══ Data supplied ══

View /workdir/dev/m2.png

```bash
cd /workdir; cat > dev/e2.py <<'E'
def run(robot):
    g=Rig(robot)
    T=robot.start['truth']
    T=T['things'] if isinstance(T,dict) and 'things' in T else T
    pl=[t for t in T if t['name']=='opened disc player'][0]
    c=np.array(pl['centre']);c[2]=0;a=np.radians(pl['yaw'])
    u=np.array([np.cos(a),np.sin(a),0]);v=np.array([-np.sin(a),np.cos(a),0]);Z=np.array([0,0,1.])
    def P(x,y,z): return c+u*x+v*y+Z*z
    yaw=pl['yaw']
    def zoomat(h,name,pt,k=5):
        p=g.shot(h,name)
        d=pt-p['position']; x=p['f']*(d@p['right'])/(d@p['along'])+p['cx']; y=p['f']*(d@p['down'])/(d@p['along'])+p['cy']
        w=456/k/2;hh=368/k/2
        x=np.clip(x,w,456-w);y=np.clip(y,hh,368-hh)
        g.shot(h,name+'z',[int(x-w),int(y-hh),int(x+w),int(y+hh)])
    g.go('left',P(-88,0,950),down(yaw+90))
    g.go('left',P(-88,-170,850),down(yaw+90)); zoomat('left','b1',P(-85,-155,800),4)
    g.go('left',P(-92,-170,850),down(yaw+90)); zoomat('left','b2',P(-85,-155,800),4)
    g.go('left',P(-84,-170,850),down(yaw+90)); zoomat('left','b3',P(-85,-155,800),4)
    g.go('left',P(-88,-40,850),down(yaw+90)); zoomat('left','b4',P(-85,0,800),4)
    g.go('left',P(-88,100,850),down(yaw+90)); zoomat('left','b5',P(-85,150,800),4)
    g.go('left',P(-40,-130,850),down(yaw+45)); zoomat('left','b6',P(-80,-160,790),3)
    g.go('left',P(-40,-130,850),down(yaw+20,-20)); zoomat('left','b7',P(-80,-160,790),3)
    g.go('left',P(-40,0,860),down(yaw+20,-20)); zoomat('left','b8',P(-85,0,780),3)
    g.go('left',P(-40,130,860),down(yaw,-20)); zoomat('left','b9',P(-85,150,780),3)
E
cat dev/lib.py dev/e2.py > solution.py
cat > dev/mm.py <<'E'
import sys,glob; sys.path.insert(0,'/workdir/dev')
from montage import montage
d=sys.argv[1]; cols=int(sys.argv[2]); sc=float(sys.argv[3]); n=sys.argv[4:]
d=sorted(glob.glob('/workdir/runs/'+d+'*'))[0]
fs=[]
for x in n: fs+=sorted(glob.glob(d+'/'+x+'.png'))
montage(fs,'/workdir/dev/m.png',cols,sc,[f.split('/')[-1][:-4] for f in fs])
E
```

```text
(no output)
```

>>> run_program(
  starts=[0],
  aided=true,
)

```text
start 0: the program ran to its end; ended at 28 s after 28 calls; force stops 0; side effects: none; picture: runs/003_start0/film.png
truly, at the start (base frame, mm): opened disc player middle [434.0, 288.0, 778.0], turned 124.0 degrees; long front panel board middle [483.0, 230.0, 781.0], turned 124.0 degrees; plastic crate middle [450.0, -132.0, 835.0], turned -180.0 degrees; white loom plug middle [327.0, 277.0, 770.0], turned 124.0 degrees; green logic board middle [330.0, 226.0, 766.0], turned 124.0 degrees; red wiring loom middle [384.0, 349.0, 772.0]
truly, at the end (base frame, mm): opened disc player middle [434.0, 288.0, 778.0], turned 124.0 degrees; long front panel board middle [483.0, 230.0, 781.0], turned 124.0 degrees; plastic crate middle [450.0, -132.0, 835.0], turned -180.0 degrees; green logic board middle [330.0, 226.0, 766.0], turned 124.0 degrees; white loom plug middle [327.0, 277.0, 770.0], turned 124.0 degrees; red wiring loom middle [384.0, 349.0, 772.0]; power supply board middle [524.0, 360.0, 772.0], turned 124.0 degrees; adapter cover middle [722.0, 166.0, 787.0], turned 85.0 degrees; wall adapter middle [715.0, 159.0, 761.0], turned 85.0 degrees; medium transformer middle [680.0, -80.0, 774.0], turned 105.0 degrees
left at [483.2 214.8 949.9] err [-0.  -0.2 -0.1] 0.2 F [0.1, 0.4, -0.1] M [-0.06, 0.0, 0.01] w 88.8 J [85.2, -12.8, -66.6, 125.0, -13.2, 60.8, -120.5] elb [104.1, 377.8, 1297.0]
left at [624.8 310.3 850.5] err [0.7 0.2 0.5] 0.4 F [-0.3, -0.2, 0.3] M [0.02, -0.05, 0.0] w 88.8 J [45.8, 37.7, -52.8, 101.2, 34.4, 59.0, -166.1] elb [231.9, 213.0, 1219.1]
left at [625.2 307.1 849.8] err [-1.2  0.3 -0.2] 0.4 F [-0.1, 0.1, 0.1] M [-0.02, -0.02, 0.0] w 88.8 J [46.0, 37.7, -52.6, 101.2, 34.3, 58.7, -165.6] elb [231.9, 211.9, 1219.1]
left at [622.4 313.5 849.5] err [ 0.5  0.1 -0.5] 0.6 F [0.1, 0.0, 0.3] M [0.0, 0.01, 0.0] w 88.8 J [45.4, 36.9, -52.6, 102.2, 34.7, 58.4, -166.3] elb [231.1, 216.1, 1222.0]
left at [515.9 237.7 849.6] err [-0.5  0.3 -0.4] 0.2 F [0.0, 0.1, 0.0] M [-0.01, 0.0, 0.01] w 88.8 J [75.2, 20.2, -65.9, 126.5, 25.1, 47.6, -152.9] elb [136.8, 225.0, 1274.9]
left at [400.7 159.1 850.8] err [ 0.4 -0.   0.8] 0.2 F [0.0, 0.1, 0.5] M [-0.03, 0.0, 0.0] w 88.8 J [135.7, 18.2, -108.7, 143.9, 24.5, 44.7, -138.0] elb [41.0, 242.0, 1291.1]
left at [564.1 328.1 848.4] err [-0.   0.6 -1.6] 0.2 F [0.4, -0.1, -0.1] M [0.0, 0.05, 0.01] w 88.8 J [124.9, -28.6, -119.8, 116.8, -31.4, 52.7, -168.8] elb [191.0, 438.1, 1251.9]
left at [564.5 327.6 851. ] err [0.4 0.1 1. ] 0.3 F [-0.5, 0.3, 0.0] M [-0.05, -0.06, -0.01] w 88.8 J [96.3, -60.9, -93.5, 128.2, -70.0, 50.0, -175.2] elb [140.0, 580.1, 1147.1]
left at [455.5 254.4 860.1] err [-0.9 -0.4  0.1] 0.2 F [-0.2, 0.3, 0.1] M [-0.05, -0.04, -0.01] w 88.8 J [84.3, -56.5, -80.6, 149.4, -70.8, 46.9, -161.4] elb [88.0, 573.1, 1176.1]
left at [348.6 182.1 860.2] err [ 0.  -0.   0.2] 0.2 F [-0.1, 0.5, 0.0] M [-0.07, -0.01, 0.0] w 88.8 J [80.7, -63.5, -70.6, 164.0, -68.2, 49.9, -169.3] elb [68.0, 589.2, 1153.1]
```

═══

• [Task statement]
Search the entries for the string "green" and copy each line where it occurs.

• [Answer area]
truly, at the start (base frame, mm): opened disc player middle [434.0, 288.0, 778.0], turned 124.0 degrees; long front panel board middle [483.0, 230.0, 781.0], turned 124.0 degrees; plastic crate middle [450.0, -132.0, 835.0], turned -180.0 degrees; white loom plug middle [327.0, 277.0, 770.0], turned 124.0 degrees; green logic board middle [330.0, 226.0, 766.0], turned 124.0 degrees; red wiring loom middle [384.0, 349.0, 772.0]
truly, at the end (base frame, mm): opened disc player middle [434.0, 288.0, 778.0], turned 124.0 degrees; long front panel board middle [483.0, 230.0, 781.0], turned 124.0 degrees; plastic crate middle [450.0, -132.0, 835.0], turned -180.0 degrees; green logic board middle [330.0, 226.0, 766.0], turned 124.0 degrees; white loom plug middle [327.0, 277.0, 770.0], turned 124.0 degrees; red wiring loom middle [384.0, 349.0, 772.0]; power supply board middle [524.0, 360.0, 772.0], turned 124.0 degrees; adapter cover middle [722.0, 166.0, 787.0], turned 85.0 degrees; wall adapter middle [715.0, 159.0, 761.0], turned 85.0 degrees; medium transformer middle [680.0, -80.0, 774.0], turned 105.0 degrees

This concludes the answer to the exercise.